12. Kontrak pernikahan hanya berusia satu tahun. Setelah satu tahun pihak pertama akan menggugat cerai pihak kedua.
13. Pihak pertama akan datang seminggu sekali ke apartemen pihak kedua.
Anggita melebarkan matanya saat melihat nominal uang yang akan ia terima selama kontrak. Rahimnya akan di bayar sebanyak 10 Miliyar rupiah yang akan langsung masuk ke rekeningnya secara otomatis setelah ia menandatangani kontrak tersebut.
"Bagaimana? Apa ada yang perlu di tambahkan sebelum di sahkan oleh pengacara ku?" ucap seorang pria berjas yang duduk di hadapannya.
Anggita menelan ludahnya. "Aku ingin bertanya untuk poin 4. Apa maksudnya itu?" tanya Anggita.
Pria tampan berwajah dingin itu menegakkan posisi duduknya. "Saat pemeriksaan kondisi rahim mu dinyatakan sehat dan siap untuk di buahi, aku akan mengirim s****a ku ke rumah sakit.
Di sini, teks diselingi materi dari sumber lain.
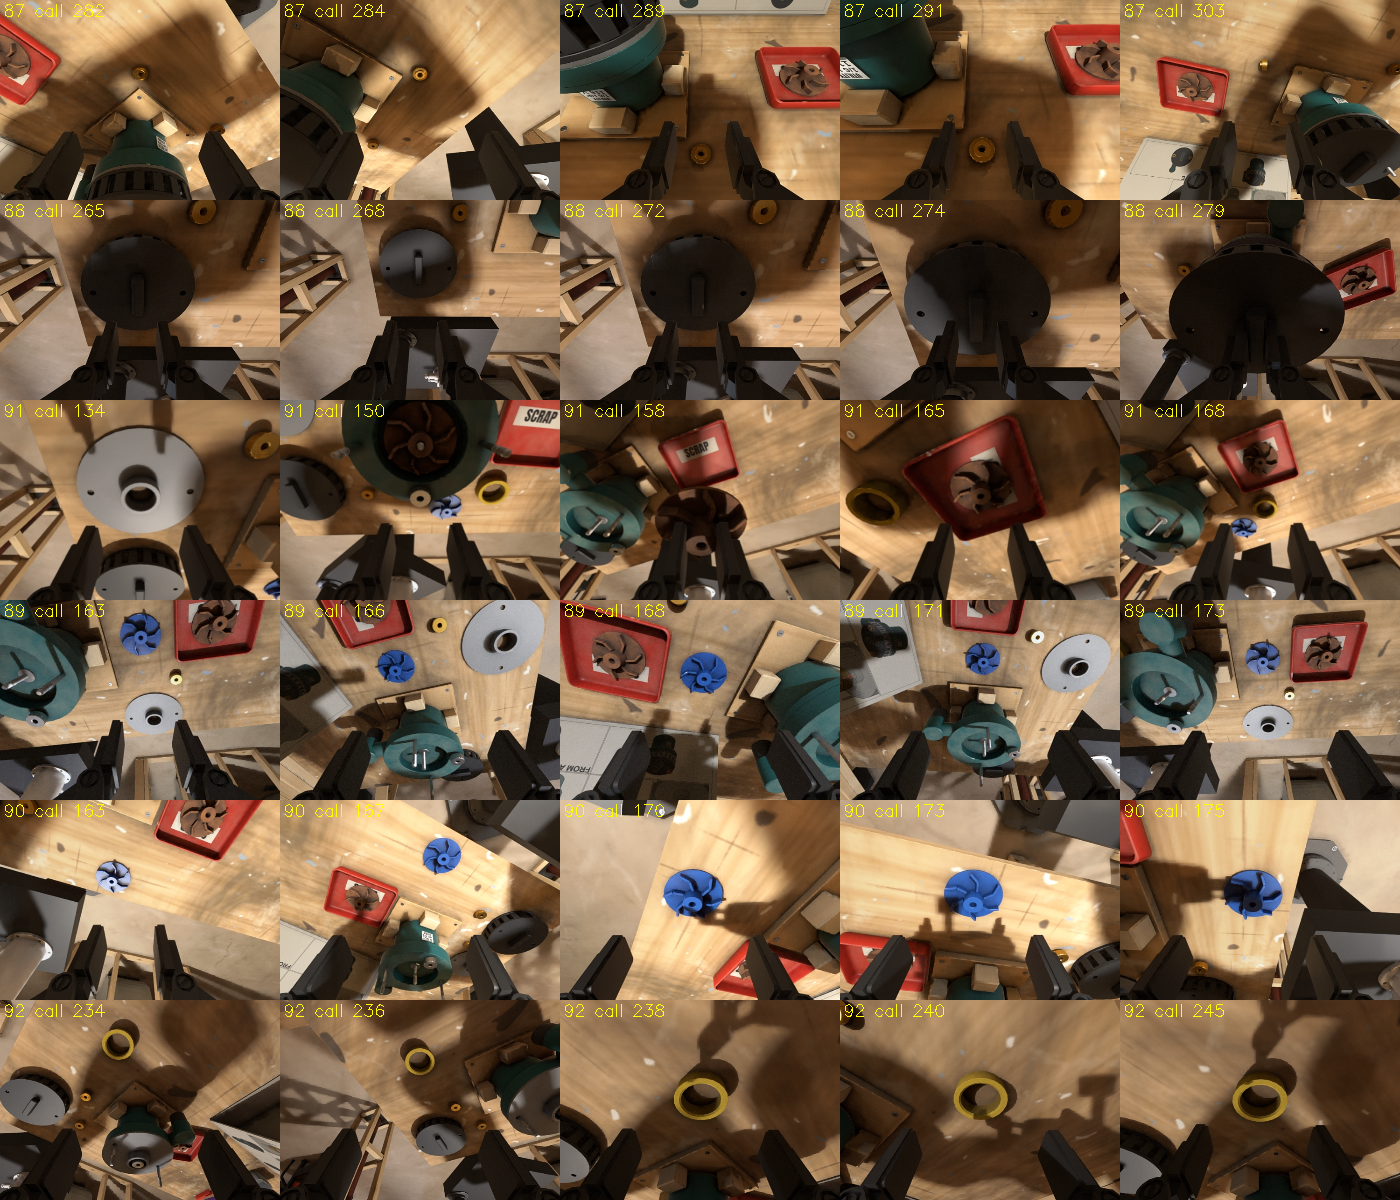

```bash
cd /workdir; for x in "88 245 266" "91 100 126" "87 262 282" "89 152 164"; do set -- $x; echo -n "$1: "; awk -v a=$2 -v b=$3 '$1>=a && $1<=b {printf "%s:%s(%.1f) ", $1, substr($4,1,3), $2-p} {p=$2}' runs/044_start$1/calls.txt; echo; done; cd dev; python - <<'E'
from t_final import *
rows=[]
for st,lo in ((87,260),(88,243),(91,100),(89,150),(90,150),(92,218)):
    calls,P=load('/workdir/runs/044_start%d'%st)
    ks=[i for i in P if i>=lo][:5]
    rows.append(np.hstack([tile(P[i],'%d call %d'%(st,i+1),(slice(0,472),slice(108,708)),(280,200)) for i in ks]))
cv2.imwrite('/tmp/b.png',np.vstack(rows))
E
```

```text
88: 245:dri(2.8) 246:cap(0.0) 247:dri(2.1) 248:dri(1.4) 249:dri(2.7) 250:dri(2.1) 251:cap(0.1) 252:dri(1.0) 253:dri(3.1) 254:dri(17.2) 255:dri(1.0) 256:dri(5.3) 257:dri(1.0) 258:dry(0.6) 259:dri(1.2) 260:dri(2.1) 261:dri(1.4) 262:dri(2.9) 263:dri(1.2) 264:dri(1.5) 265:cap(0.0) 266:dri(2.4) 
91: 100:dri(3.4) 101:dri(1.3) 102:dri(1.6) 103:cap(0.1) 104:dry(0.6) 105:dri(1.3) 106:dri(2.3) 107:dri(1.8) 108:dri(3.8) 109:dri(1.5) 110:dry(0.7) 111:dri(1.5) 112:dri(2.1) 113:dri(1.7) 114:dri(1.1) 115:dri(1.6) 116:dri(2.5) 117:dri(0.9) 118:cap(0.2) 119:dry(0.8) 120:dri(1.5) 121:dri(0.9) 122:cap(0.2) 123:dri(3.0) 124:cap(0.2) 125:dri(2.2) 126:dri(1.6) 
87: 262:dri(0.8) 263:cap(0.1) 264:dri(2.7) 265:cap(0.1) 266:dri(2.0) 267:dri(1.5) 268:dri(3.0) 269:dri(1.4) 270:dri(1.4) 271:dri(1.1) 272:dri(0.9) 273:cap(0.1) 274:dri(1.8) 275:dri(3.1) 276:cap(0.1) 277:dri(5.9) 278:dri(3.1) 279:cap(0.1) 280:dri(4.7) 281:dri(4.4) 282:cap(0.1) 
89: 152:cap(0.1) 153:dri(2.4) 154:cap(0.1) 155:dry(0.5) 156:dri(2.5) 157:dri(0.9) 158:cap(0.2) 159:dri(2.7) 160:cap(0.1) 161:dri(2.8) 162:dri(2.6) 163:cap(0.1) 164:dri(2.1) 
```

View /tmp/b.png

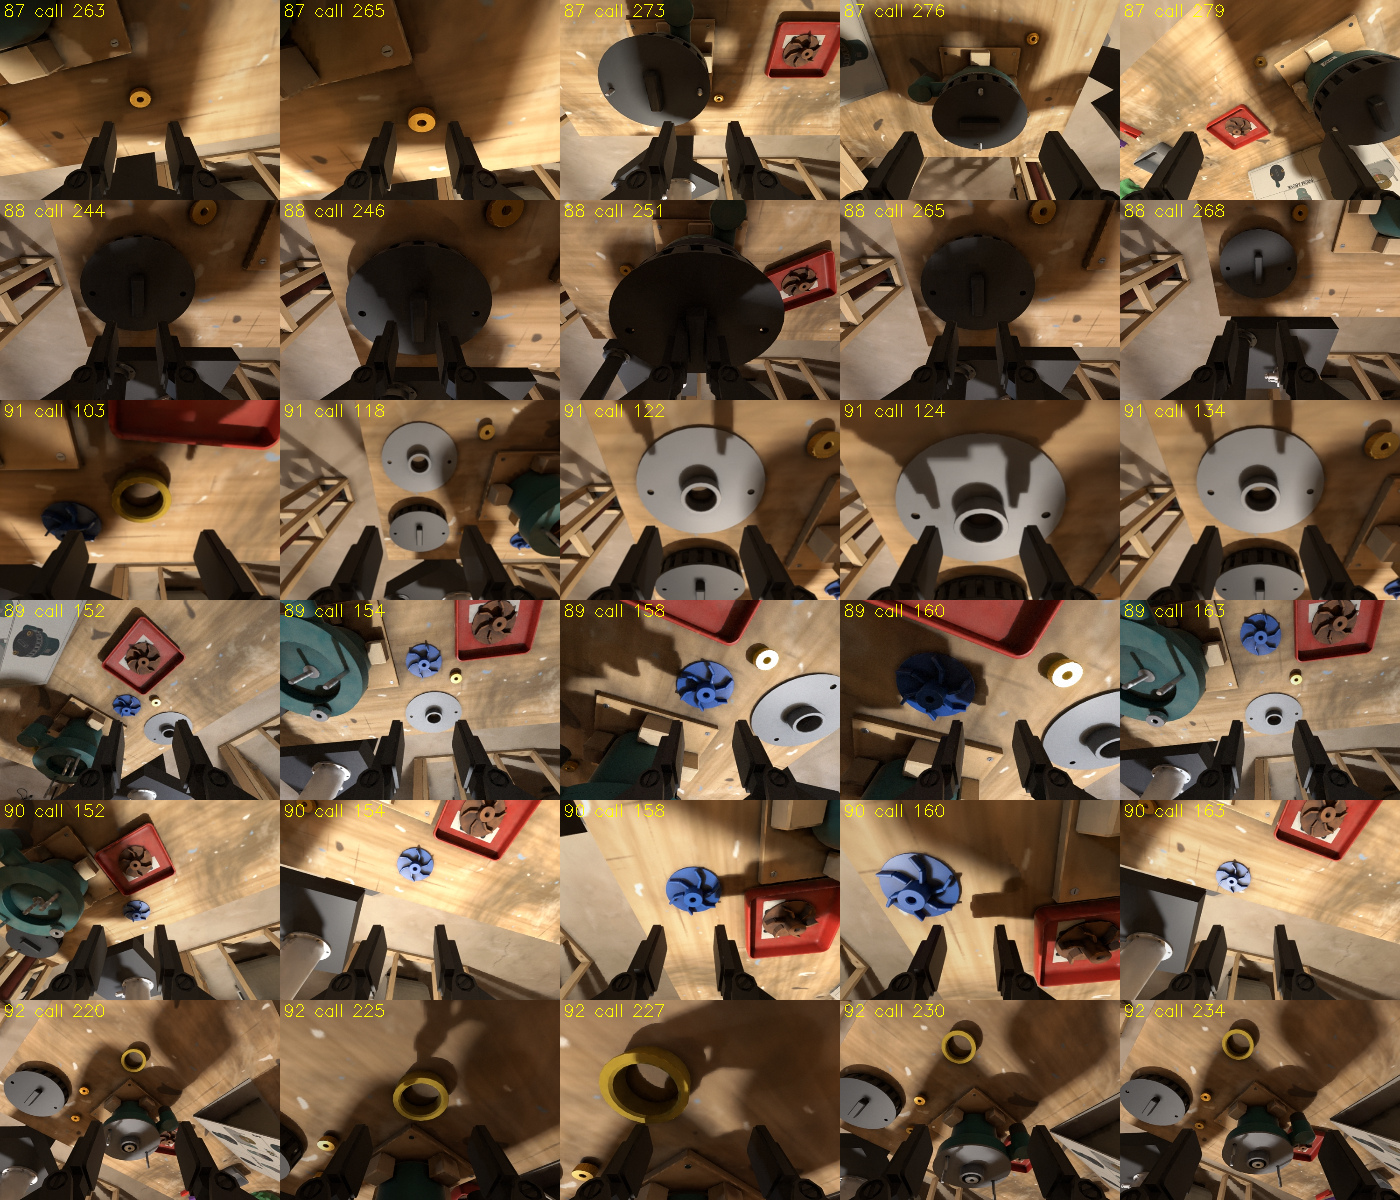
Pembuahan akan dilakukan diluar kandungan. Setelah terjadi embrio barulah dokter akan menyuntikkan embrio itu ke rahim mu."
Anggita manggut-manggut. "Untuk poin ke 8, apakah ada konsekuensi yang diterima jika salah satu dari kita melanggar? Aku tak yakin jika dalam satu tahun ke depan..."
"Tidak akan pernah! Jika ada yang melanggar kontrak dinyatakan batal dan harus membayar dua kali lipat." ucap Edward memotong pembicaraan.
"Baiklah kalau begitu. Lalu untuk poin ke 10, apa aku tidak bisa bertemu atau mengunjungi anak yang ku lahirkan meski hanya sekali?"
Edward menatapnya tajam, "Tidak boleh dan tidak akan pernah ku ijinkan kau bertemu dengan anak ku."
"Tapi...."
"Kalau kau tidak setuju dengan kontrak ini cepat pergi. Aku akan mencari kandidat lain yang setuju dengan syarat yang ku ajukan."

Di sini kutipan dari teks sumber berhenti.